The “onrushing train of biotechnology”
It’s underway. First week of business in the 110th Congress and the Democratic leadership is making embryonic stem cells one of the first items of business, as mentioned in the post below. Knowing it’s coming, President Bush is essentially saying ‘bring it.’ He’s not flinching.
Supporters and opponents of human embryonic stem cell research promoted their positions on Wednesday ahead of a congressional vote on the issue, but the White House made clear it disapproves of any changes in legislation.
Proponents of expanded federal funding for work on human embryonic stem cells have reintroduced a bill to do so in the House of Representatives and plan a vote on Thursday. Last July, President George W. Bush exercised his first and only veto to stop the measure after it passed the House and Senate.
Senators say they have at least 67 votes, enough to override a veto this time, but House supporters were not sure of the vote there.
The White House issued a report suggesting that another veto was inevitable.
“The stem cell debate is only the first in what will be an onrushing train of biotechnology challenges in our future. We must establish a constructive precedent here for taking the moral dimensions of these issues seriously,” read the report, entitled Advancing Stem Cell Science without Destroying Human Life.
This should be a required reading for any debate, but one side of it doesn’t want any discussion or reasoning or explanations. They’ve made up their minds, and don’t want to be confused with the facts.
“Without an understanding that life begins at conception, and that an embryo is a nascent human being, there will always be arguments that other uses, takeovers, and make-overs of embryos are justified by potential scientific and medical benefits,” the White House report reads.

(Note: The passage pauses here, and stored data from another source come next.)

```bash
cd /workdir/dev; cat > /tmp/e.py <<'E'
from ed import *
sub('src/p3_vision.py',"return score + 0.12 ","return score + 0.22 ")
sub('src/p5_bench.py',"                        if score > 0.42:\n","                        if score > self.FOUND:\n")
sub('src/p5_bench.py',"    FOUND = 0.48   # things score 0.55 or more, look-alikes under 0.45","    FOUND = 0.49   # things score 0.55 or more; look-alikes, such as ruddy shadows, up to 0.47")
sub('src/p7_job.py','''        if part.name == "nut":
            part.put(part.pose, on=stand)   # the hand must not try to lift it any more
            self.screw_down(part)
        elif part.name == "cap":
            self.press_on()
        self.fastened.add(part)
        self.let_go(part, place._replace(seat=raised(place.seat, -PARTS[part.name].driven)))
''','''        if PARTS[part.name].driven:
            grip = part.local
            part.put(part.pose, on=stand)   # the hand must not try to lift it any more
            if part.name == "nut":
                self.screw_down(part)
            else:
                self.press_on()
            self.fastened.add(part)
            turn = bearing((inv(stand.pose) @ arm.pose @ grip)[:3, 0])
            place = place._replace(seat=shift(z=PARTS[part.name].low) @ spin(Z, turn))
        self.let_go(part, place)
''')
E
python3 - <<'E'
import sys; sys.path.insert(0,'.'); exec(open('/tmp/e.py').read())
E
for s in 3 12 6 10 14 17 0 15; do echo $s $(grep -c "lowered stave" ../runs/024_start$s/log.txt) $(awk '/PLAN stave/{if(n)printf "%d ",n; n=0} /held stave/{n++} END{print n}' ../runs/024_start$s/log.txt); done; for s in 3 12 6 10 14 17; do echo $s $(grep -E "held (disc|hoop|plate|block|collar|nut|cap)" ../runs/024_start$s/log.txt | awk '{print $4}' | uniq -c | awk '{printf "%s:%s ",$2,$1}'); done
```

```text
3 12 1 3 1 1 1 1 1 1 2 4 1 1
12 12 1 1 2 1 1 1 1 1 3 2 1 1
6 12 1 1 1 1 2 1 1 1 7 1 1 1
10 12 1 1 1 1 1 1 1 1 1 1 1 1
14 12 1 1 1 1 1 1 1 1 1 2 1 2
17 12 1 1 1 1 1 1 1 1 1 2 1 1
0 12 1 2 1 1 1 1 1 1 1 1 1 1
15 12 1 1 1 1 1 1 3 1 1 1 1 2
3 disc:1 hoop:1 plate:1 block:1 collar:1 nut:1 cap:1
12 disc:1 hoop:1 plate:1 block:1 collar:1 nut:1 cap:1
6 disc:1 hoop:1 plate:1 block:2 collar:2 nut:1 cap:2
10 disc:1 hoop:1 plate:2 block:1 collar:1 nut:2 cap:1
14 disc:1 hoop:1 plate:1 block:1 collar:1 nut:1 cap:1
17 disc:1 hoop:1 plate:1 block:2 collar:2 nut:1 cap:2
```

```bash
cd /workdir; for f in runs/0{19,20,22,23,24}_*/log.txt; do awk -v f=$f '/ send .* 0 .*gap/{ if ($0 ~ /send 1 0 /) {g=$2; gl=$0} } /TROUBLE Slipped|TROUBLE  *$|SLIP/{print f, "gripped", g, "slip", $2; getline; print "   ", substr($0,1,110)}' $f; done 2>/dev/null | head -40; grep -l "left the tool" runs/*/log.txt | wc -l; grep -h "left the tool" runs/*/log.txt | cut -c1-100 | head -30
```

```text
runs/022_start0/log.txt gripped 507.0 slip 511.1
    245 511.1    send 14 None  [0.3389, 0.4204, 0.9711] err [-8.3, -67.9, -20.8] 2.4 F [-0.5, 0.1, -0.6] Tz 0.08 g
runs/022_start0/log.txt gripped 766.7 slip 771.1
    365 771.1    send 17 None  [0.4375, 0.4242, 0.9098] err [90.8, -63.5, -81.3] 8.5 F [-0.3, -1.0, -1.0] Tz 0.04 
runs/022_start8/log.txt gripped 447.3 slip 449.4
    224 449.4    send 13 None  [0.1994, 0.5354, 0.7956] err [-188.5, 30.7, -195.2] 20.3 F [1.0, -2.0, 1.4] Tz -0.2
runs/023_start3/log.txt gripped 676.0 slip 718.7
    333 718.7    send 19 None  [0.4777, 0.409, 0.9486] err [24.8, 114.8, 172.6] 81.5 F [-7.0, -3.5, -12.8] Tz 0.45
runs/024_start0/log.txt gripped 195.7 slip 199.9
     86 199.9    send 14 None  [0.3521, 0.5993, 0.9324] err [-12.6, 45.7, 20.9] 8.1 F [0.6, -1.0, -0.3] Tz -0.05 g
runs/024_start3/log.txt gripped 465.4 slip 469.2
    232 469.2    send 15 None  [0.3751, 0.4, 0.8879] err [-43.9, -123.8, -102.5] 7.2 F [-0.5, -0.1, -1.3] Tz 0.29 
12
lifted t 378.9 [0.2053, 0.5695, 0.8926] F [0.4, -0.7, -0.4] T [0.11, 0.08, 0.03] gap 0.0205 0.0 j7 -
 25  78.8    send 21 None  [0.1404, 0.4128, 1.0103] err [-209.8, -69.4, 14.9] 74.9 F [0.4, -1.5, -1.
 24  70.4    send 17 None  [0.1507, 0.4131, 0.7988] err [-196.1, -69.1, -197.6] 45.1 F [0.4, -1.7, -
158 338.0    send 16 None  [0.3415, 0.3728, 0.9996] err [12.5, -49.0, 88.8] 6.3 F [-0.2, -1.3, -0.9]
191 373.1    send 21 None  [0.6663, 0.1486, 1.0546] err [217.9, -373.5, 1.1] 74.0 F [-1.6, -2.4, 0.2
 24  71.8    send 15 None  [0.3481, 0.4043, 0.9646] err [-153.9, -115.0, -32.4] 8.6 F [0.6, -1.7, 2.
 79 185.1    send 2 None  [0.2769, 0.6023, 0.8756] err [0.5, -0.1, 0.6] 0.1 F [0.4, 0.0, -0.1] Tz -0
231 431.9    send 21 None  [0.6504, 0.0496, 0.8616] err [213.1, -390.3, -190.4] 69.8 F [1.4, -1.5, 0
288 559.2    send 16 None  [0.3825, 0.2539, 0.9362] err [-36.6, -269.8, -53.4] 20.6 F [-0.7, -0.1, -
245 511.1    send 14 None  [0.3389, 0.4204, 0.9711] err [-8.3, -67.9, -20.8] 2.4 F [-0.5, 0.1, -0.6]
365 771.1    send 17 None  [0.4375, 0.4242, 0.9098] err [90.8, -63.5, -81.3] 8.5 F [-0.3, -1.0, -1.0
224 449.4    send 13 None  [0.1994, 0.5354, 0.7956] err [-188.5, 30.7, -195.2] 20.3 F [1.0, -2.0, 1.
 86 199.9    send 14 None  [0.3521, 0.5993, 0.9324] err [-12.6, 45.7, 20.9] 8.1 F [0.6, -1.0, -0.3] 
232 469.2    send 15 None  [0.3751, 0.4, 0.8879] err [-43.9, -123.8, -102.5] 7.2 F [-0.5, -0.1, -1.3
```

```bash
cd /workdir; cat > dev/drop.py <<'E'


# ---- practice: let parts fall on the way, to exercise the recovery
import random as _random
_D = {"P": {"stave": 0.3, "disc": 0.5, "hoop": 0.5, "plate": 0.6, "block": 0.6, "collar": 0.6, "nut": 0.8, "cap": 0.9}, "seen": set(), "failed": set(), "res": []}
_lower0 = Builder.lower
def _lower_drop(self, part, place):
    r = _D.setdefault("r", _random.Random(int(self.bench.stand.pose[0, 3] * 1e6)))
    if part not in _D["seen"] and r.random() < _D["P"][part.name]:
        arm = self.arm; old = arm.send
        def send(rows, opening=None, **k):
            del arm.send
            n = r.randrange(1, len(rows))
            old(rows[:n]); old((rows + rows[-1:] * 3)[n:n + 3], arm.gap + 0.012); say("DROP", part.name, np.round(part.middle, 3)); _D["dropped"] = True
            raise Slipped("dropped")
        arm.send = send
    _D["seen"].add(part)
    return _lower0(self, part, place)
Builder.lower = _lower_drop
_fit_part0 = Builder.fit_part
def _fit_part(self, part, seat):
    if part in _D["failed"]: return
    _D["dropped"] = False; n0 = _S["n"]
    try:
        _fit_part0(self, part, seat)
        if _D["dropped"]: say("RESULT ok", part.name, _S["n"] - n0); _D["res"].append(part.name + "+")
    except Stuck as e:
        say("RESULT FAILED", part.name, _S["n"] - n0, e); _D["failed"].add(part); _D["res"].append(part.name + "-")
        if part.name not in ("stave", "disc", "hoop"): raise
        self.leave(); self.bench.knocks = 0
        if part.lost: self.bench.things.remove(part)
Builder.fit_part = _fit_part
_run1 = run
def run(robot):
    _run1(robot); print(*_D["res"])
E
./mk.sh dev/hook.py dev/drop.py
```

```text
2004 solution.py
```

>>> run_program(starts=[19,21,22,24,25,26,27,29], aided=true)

But newly elected Rep. Phil Hare, an Illinois Democrat, said supporters of the bill hold the higher moral ground.
Only someone who doesn’t want to know all the facts and understand the ramifications could say that.
 Hare said he replaced Democrat Lane Evans, who held the seat for 23 years. “Unfortunately, his career of distinction was cut short when his Parkinson’s forced him to retire from the House,” Hare told a news conference.
“I am here today because I owe it to Lane and the millions of other Americans suffering from Parkinson’s, prostate cancer, leukemia, diabetes, Alzheimer’s and spinal cord injuries to deliver the hope that lies in embryonic stem cell research.”
For the record, Mr. Hare, exactly what are you pinning that hope to, given the absolute failure of embryonic stem cells in every study done to date? Or haven’t you read that report, either?